E fosse, anche per ipotesi, che la bisogna andasse come il fisco suppone; la signora Beatrice avendo ucciso, e non accusato, meriterebbe la pena della deportazione soltanto, secondo il precetto della legge del divo Adriano, e non quella dell'ultimo supplizio.
Il fisco erra eziandio quando sostiene che le cagioni addotte da me valgano in caso di attuale, ed impendente violenza, e non quando tra la violenza e la strage corra certo spazio di tempo, ed allorchè la morte sia stata data di mano propria, non già procurata per mezzo di sicarii.
Va errato, io dico, imperciocchè la signora Beatrice confessi ben ella avere ucciso il padre di propria mano, però nell'atto stesso che stava per consumare la violenza; ed avvertite che, desta a forza, tra lo spavento e l'ira fors'ella non ravvisò, anzi non riconobbe di certo, il padre suo. E poniamo ancora che lo avesse riconosciuto... Ma sapete, o Signori, che io, non me ne accorgendo, ho profanato fin qui un nome santissimo; imperciocchè può egli darsi, senza offesa manifesta della natura e senza ingiuria di coloro che ne sono meritevoli, questo titolo a Francesco Cènci? Quando uno sciagurato rompe il confino che la natura e Dio posero fra padre e figlio; quando egli nè protegge nè ama la sua creatura, all'opposto la perseguita e l'odia, il corpo ne calpesta e lo spirito, quegli non è più padre; anzi tanto è più scellerato, e meritevole di morte, quanto erano maggiori in lui gli obblighi di proteggere e di amare.
E fosse anche, per ipotesi ch'io nego, che la signora Beatrice uccidesse lo sciagurato non mica su l'atto, ma dopo, sarebbe da irrogarsi non già la pena dello estremo supplizio, bensì della deportazione. La legge del divo Adriano si versa appunto sul caso di figlio spento dal padre suo, non colto su l'atto, anzi dopo certo intervallo di tempo, mentre si aggiravano insieme per le selve cacciando. Dove il padre lo avesse sorpreso sul fatto, allora non lo avrebbero dichiarato meritevole della deportazione per la strage del figlio, sibbene lo avrebbero dimesso. Tutti i dottori ci ammaestrano come il giusto dolore della offesa diminuisca la pena anche quando sia trascorso molto tempo fra la ingiuria e la morte.
E nella città nostra, in questa curia stessa occorrono esempii di pene mitigate per la fragilità del sesso, senzachè giusta causa, o pretesto si sapesse dedurre per attenuare il delitto; e non volgono adesso molti anni che questo avvenne in causa di parricidio, dove alla figlia ed alla madre colpevoli si ebbe benigno riguardo. Ed io dovrò credere che si deva adoperare spietato rigore a danno di una leggiadra, e, quello che importa più, innocentissima fanciulla?

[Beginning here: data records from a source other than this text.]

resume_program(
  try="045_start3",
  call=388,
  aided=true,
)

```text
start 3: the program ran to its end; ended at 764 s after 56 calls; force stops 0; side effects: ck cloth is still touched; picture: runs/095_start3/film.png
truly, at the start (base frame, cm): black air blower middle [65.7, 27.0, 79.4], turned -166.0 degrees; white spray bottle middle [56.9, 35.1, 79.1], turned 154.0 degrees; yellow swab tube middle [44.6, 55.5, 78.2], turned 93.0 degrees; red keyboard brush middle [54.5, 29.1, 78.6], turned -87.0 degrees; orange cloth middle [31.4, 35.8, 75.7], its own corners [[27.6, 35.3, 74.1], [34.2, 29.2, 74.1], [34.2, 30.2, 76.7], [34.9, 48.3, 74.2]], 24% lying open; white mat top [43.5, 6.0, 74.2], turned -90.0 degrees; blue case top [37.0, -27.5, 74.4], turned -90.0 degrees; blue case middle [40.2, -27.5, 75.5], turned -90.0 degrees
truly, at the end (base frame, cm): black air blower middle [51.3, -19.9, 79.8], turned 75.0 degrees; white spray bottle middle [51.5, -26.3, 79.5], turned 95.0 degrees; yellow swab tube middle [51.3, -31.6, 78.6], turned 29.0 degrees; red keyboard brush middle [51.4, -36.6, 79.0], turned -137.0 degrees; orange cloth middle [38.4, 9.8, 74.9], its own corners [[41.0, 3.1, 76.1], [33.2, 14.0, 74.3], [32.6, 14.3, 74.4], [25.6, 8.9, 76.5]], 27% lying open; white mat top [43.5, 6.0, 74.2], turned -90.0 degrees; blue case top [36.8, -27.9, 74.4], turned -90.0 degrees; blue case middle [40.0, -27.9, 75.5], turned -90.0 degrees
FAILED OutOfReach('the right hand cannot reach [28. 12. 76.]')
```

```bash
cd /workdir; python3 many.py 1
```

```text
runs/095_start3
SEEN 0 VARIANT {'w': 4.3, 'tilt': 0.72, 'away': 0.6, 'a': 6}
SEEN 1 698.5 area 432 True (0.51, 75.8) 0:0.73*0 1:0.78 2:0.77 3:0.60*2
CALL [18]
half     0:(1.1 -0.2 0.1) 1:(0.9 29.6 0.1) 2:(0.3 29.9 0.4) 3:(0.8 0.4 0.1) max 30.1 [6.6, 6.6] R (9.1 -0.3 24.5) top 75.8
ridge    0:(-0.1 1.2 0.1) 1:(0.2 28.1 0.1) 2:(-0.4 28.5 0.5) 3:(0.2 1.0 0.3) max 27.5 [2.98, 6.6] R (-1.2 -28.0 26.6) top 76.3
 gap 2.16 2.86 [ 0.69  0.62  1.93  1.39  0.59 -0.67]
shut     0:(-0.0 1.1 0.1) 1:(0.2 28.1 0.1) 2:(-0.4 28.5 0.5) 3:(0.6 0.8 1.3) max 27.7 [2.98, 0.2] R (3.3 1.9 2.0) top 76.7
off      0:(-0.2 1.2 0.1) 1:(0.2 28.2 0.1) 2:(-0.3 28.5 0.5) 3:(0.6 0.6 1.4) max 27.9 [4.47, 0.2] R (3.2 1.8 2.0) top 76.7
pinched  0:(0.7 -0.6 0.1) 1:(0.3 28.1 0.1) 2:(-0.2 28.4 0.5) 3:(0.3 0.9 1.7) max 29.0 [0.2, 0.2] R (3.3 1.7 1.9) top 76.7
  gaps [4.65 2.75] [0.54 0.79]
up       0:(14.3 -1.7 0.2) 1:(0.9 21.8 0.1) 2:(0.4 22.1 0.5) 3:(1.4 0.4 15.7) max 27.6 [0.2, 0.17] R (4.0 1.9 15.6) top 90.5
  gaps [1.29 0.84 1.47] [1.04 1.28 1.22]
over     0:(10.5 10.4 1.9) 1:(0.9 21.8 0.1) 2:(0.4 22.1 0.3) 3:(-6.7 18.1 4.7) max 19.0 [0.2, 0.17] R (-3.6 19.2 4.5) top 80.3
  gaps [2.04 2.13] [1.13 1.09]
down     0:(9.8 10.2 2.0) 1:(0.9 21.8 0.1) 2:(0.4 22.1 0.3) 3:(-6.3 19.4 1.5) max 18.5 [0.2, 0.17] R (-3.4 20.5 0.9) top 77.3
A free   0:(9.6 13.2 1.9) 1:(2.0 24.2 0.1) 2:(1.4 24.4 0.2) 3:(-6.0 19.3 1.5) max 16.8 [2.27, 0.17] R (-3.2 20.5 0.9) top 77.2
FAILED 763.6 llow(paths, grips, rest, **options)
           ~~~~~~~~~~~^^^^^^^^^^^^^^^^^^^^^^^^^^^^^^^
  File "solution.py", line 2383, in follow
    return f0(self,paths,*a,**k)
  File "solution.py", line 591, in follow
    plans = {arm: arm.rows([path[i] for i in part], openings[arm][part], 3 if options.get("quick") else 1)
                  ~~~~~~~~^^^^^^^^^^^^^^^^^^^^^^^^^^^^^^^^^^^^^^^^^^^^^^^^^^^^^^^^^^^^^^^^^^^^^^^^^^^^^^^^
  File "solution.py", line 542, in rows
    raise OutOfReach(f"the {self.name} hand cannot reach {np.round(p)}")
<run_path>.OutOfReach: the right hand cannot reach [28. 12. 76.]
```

Ma deh! con la innocenza sua le valga la età breve di tre lustri appena compiti, che non consente le truci cose concepiscansi, nonchè commettansi; le valga la stupenda bellezza, per cui è maraviglia di quanti la mirano. L'oratore Ipperide svelate ai giudici le grazie dell'accusata difesa da lui, così ne inteneriva i cuori, che quelli non si attentarono a condannarla. Ed oh! perchè non è qui presente la signora Beatrice? che io vorrei mostrarvi quella fronte distesa dalle dita di Dio, tutta candore, tutta soavità, messa nel mondo a far fede quale sia il sembiante della innocenza nei cieli, e dirvi: Orsù; segnatevi, se ardite, una nota d'infamia!
Ma dove sono io trascorso? E dove mi ha tratto la soverchia ansietà di veder salva ad ogni costo la egregia donzella? Ritorno sul cammino percorso; mi pento di avere implorato pietà; mi condanno per avere chiesto misericordia: non perchè sconvenga ricorrere in verun caso mai ai benevoli affetti dell'uomo, che sono sempre i migliori; ma perchè mi sembra che di questi possa fare a meno la signora Beatrice nel duro passo in cui l'ha travolta la fortuna.--Quando noi tutti saremo morti, e delle nostre ossa non si troverà neppure la cenere:--quando i nostri tempi e le nostre cose andranno obliati, il nome di Beatrice Cènci farà palpitare il cuore di quelli che allora vivranno:--come il segnale galleggiante sul mare avverte che nel profondo delle acque giace l'ancora, così Beatrice Cènci, a noi sola superstite nella fama, ricorderà questi anni ingloriosi caduti irrevocabilmente dentro lo abisso del passato. Poichè da lei avrà titolo e nome il secolo, sta a voi, o giudici, a fare in modo che ne torni ai posteri o sempre gradita, o sempre abbominevole la ricordanza.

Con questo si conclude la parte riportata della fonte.